Я еще не понимал все тонкости межличностных отношений в совместной работе с тремя другими интернами, когда ставки настолько высоки. На деле оказалось, что эта дружба, закаленная в боях, формируется небольшими рывками и полностью основана на взаимном доверии. Если мои коллеги не смогут на меня полагаться, если они не будут уверены, что я позабочусь об их пациентах так же хорошо, как это сделали бы они, то о слаженной работе не может быть и речи. Никакая доброта, юмор или эмпатия не смогут этого преодолеть. Без полного взаимного доверия ничего не получится.

В течение следующего часа я осматривал своих пациентов и готовился к обходу. В семь утра пришли новые медсестры.

– Дай им заняться своими делами, – сказал Байо. – Пойдем поговорим.

Я отошел с ним в угол.

– Скоро придет лечащий врач, – предупредил он, имея в виду сертифицированного кардиолога, который руководил всеми нами. – Очень крутой тип. Кардиолог от бога. Гениальный, но очень жесткий. Не любит, когда его время тратят попусту. Докладывай кратко, по делу. Сообщи все, что ему нужно знать про пациента, и переходи к следующему. Усек?

Не только американские врачи – медики разных стран после ночного дежурства находятся едва ли в лучшем состоянии, чем пациенты в больнице. Часто это приводит к автокатастрофам, когда врачи возвращаются домой за рулем.

Тридцать минут спустя начался обход. Одиннадцать человек в белых халатах окружили доктора Крутого: четыре интерна, четыре ординатора, студент-медик, фармаколог и еще один будущий врач-кардиолог по имени Диего, родом из Аргентины. Диего окончил ординатуру при Колумбийском университете и попал на престижную трехлетнюю программу специализации по кардиологии, где учился быть таким, как доктор Крутой, подобно тому как я учился быть Байо. Он постоянно щурился и напоминал мне Акселя, когда я впервые того повстречал, – уставший, немногословный и совершенно не впечатленный мной.

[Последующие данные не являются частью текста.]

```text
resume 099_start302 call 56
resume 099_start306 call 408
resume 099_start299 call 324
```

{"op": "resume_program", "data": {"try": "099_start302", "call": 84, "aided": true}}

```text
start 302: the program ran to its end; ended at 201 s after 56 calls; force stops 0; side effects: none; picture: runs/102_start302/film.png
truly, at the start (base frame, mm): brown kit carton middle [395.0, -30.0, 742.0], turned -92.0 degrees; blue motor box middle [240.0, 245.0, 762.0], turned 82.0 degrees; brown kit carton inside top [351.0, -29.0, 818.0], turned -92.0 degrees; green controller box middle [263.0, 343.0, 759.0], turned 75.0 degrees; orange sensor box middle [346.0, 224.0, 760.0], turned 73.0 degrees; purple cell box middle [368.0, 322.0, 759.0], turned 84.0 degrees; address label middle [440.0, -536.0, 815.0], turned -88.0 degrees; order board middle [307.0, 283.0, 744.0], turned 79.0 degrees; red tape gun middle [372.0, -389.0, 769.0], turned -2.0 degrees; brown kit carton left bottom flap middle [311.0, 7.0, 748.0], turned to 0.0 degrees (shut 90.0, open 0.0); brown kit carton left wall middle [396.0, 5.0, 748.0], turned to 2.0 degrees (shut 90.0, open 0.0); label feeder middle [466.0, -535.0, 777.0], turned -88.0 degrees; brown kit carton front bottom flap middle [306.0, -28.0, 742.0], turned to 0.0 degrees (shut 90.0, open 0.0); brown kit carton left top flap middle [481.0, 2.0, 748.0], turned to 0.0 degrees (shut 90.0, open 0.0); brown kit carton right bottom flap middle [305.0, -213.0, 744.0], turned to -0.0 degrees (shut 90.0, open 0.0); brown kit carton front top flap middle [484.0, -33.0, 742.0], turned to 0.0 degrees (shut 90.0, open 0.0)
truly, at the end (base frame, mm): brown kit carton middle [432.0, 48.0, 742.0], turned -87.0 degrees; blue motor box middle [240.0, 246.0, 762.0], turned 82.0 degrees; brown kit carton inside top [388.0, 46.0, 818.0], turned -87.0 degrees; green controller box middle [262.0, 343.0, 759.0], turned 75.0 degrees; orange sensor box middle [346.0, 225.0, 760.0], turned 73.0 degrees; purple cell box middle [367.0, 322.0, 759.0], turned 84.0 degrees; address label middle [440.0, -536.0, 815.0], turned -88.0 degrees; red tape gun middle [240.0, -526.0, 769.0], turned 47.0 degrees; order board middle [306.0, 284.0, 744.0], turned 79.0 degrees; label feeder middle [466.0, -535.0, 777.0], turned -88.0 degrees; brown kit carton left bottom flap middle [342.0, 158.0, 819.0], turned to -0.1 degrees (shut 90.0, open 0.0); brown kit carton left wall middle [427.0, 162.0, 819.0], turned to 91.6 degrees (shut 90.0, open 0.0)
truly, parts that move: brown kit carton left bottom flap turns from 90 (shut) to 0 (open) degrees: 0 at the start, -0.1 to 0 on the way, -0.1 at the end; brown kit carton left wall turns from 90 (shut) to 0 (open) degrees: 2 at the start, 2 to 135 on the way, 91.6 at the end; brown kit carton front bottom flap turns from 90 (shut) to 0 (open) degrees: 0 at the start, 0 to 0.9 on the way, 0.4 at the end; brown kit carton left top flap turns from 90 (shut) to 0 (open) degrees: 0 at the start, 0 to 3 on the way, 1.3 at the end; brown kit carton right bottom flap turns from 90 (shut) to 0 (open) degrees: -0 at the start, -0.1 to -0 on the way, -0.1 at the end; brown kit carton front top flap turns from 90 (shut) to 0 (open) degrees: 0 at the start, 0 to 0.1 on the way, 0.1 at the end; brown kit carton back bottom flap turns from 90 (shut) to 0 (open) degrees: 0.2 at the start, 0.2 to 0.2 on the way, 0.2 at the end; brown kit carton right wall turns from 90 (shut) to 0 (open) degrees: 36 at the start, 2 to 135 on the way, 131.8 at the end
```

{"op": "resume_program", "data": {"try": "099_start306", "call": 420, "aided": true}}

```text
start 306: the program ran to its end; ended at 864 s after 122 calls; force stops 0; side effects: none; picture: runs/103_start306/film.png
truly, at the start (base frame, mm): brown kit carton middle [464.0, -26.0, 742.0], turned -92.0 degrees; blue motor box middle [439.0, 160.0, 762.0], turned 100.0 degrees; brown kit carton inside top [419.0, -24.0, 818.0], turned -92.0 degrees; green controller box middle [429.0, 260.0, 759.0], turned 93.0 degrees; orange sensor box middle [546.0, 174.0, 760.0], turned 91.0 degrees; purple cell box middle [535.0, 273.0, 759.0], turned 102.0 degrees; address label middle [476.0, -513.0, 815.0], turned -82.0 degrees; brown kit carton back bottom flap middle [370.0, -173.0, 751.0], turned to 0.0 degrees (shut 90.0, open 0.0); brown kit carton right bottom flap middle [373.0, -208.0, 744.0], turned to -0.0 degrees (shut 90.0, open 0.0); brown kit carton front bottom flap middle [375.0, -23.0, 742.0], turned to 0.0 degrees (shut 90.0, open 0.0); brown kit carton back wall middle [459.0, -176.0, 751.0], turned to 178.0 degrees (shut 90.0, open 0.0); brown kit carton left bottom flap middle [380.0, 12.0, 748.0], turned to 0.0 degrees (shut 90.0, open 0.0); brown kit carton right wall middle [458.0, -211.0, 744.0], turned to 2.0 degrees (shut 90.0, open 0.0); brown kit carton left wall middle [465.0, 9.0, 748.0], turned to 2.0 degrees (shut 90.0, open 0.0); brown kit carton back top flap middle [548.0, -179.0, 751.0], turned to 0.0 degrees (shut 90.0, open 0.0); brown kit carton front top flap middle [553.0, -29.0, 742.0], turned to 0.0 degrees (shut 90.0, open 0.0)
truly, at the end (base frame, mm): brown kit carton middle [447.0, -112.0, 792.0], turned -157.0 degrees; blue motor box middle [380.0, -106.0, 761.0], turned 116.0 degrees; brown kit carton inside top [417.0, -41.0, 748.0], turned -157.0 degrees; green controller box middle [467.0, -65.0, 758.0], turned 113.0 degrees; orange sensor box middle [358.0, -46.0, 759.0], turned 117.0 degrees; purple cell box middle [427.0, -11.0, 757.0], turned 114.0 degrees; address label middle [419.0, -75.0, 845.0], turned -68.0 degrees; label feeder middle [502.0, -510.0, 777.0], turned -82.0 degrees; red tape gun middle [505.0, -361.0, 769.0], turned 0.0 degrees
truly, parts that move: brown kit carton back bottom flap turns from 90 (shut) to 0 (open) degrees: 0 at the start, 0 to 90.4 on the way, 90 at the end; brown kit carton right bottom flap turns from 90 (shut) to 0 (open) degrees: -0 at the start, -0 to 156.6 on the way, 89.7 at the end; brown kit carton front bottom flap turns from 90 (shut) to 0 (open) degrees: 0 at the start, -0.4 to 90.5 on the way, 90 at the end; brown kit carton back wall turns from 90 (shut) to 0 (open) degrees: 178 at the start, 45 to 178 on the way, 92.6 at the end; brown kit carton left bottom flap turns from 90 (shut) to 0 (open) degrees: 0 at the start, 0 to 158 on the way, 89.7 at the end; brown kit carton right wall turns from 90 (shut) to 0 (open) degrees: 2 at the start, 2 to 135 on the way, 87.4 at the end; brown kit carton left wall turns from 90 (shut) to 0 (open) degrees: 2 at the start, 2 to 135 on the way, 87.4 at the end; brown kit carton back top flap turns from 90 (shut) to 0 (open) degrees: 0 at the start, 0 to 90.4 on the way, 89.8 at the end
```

Мы стояли молча, ожидая, когда заговорит Крутой. Я был на ногах двадцать шесть часов кряду, и у меня уже начиналось бредовое состояние. После двенадцати часов я был уставшим. После шестнадцати у меня открылось второе дыхание. Когда же минули сутки, начали отказывать основные функции, и теперь мне казалось, что через три часа меня самого нужно будет класть в больницу. Этот тридцатичасовой марафон на выносливость вызывал у меня недоумение. Как я мог отвечать за своих пациентов, будучи в худшем состоянии, чем они?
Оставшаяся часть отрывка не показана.